Donc il va falloir dans les six premiers travaux d'Hercule reconstruire la circulation entre le soi et le moi, reprendre contact avec le cœur de notre cœur, et voir, le premier travail ce sera de voir à quel point le moi est une construction illusoire élaborée pour nous protéger du monde et pour être aimé. Donc les six premiers travaux, c'est en fait l'ouverture de ce premier pont, cette première partie du pont entre le soi et le moi, puis il y a une deuxième partie du pont qui est là, et qui va, si vous voulez, dans la terminologie chrétienne, on a le corps, l'âme et l'esprit.
Donc là on va aborder les six travaux suivants qui concernent la construction de la deuxième partie du pont, qui techniquement, en fait, est le passage entre la troisième et la quatrième initiation, si l'on se réfère à la cohérence du tibétain. La troisième initiation, c'est le contact direct et permanent avec le soin, lorsqu'elle est achevée. Et la quatrième initiation, c'est ce que le christianisme a appelé la crucifixion, sur le Golgotha, qui veut dire le lieu du crâne, c'est-à-dire le moment où le Christ remet son esprit entre les mains du Père.
Donc à ce moment-là, il remet son esprit entre les mains de ce qu'on appelle ici l'étoile, l'esprit, le monde des essences, la monade, si vous voulez, et on a un autre phénomène qui est la destruction du corps causal, c'est-à-dire en réalité de la demeure du soi. Tout ça c'est un peu technique, mais simplement pour vous situer. Donc le soin est évidemment en contact quasiment télépathique avec d'autres soins.

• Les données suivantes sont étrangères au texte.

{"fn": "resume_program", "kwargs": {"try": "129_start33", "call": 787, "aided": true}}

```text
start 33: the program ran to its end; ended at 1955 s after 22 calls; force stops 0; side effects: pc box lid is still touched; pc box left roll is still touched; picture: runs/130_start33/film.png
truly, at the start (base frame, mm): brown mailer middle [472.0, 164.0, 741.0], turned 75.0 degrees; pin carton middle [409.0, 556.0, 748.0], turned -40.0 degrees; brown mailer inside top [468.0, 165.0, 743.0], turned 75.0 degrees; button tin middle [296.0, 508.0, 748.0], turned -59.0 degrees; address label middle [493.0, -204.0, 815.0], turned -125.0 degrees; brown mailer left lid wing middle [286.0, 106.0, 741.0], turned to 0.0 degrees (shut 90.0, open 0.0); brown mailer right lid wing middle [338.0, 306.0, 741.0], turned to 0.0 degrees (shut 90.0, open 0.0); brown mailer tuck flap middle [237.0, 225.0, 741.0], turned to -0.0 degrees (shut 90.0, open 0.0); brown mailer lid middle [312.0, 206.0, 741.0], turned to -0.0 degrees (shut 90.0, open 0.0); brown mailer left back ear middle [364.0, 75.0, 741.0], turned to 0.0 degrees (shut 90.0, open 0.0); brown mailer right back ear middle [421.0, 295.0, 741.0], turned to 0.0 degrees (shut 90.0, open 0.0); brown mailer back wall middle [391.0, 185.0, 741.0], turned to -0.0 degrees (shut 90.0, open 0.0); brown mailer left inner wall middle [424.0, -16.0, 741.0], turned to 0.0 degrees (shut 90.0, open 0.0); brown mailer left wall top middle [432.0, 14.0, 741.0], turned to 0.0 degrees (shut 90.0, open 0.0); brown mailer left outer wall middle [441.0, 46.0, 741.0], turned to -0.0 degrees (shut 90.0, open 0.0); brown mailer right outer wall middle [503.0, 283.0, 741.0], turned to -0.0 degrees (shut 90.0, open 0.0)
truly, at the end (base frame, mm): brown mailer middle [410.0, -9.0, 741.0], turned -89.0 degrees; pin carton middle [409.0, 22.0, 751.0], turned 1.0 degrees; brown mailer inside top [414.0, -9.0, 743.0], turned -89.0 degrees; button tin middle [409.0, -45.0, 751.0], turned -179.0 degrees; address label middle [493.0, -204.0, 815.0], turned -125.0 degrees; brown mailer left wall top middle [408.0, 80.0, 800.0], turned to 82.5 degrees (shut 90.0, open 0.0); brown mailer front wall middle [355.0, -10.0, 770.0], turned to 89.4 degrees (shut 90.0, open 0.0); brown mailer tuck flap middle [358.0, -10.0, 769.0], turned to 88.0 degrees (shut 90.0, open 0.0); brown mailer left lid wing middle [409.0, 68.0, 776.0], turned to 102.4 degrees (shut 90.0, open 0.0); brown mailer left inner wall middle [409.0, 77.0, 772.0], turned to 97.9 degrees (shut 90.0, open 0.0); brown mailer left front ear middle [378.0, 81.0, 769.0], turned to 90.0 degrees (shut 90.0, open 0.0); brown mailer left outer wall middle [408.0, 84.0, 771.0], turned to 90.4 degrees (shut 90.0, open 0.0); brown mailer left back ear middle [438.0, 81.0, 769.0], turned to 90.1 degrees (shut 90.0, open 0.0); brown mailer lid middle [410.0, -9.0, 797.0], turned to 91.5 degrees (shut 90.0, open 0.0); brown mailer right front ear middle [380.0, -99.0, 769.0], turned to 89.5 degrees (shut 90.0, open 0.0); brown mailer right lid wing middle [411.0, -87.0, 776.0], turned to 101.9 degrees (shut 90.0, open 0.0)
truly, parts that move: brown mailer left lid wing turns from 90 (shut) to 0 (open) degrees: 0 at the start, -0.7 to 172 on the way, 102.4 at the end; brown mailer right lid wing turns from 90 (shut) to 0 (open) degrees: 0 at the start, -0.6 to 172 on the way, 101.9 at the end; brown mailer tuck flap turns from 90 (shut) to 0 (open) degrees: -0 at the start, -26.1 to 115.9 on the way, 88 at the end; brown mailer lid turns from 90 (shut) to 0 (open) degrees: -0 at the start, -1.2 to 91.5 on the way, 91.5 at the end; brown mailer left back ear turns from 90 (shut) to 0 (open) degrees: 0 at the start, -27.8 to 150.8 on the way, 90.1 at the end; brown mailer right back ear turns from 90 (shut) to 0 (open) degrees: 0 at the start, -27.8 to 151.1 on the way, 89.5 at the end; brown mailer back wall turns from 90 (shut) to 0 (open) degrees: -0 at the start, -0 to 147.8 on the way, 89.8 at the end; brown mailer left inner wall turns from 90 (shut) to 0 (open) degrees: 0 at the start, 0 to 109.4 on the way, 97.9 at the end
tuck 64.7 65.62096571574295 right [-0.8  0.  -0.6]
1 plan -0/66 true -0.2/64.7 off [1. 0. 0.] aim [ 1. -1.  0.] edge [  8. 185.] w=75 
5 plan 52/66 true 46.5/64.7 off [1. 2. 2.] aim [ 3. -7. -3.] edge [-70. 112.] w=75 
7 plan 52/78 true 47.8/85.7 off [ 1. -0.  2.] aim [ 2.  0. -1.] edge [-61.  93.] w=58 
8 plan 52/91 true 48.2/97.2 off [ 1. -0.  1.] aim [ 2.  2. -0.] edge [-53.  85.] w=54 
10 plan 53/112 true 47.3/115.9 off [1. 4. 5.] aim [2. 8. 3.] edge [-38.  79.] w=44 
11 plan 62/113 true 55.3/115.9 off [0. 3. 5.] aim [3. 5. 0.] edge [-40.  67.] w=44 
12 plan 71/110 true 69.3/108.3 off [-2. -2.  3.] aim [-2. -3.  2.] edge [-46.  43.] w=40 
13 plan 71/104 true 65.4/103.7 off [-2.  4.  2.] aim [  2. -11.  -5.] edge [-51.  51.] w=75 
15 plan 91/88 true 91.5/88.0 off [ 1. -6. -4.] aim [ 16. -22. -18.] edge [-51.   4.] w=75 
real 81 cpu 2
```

Donc ça c'est les argonautes, qu'on a vues lors du troisième travail, lorsqu'Hercule, qui a découvert sa mission spirituelle, rentre en contact avec d'autres personnes qui sont sur le même chemin que lui. Donc tout ça, ça va se passer première part dans le Péloponnèse, et après on va être hors du Péloponnèse dans d'autres endroits. Donc le premier travail hors du Péloponnèse, hors de cette relation entre l'âme et la personnalité, on considère qu'elle est maintenant établie et suffisamment continue, Hercule va rencontrer les forces du monde du mystère, qui vont être matérialisés par le taureau, par les juments, et par les amazones.
Et je vais quand même vous retrouver celui qui m'échappe, qui est les vaches de Gérion, qui est également un troupeau. Et après on aura deux travaux en plus, qui est l'exploration de la cime et l'exploration des abysses. Donc le taureau de Crète, travail qu'on va associer au signe de la Vierge, et non pas au signe du taureau. Pour des raisons que je ne peux pas vous expliquer maintenant, parce que ça demande d'avoir la cohérence de l'ensemble des systèmes, j'essaierai de vous en dire un mot quand on aura vu les douze travaux.
Eurysthée demande à Hercule d'aller capturer le taureau sauvage, qui ravage la Crète, et de le lui ramener. On a peu d'informations sur ce travail, en fait. Tout ce qu'on sait, c'est que Hercule a traversé l'océan, on ne sait pas comment, pour aller jusqu'en Crète. Que là, il a capturé le taureau sauvage, et qu'il l'a chevauché pour le ramener jusqu'au continent, jusqu'à Mycènes.
Vous imaginez, Hercule chevauchant un taureau sur les flots pour le ramener à Mycènes.